The assessee stated that the sale had gone up by nearly 17% in that year and hence the sales promotion and advertisement expenses had to be increased correspondingly. It was found that although the sales in the said year had in fact gone up net profit had suffered a drastic fall. Enquiry was made in the course of the assessment as to whether the assessee who is a wholesale dealer of cigarettes of I.T.C. Ltd. was required to incur expenditure on advertisement and sales promotion and assessee was called upon to furnish a confirmation in this regard from its principal, namely, ITC. The appellant assessee did not submit such confirmation whereupon the AO wrote to ITC seeking clarification.

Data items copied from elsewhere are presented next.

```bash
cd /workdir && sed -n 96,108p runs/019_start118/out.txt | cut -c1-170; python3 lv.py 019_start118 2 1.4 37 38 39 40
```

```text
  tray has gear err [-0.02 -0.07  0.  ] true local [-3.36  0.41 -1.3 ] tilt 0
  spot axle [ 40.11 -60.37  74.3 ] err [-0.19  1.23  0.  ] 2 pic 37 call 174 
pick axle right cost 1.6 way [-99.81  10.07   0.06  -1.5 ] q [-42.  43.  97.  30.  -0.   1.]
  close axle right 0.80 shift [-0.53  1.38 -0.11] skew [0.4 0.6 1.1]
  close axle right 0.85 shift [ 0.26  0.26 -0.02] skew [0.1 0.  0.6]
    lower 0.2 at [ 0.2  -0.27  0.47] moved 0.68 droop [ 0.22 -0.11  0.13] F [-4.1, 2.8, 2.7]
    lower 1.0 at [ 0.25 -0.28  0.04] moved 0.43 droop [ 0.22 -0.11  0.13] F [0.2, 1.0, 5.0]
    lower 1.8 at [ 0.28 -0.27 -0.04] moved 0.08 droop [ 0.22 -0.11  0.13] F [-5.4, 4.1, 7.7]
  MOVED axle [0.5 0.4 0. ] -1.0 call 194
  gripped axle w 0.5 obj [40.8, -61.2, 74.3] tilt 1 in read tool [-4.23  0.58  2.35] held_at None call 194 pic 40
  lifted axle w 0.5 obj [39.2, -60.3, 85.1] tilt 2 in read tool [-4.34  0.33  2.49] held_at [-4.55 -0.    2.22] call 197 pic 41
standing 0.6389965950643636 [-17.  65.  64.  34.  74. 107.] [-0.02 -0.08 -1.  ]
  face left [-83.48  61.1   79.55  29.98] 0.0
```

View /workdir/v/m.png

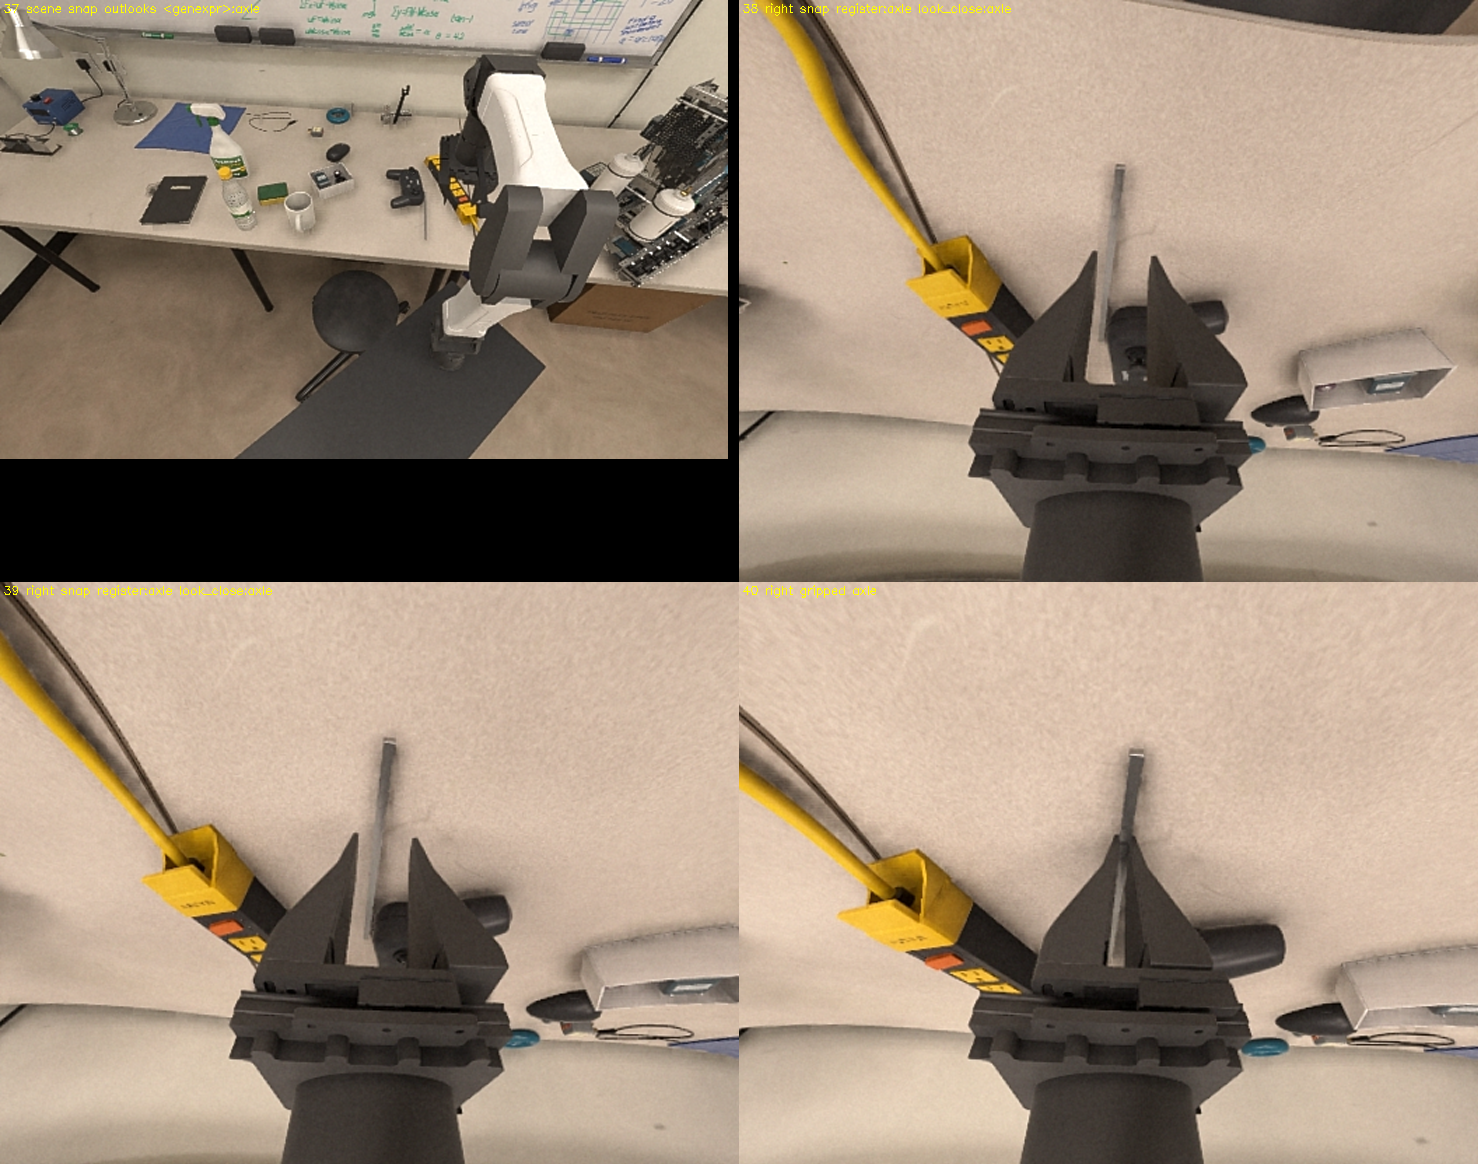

A reply was received on 25.02.1997 wherein it was stated that wholesale dealers were free to undertake such expenditure at their own risk but was under no obligation to do so. In view of the substantial increase in the matter of expenses on account of sales promotion and advertisement which was claimed to have been voluntarily undertaken by the appellant assessee, the AO decided to verify the items of expenditure claimed by the assessee. In course of such verification, the AO called upon the assessee to submit details of advertisement, sales promotion and sampling and display expenditure. Subsequent to the submission of details the Inspector of Income Tax conducted enquires about the parties with whom the assessee claimed to have had transactions in that regard.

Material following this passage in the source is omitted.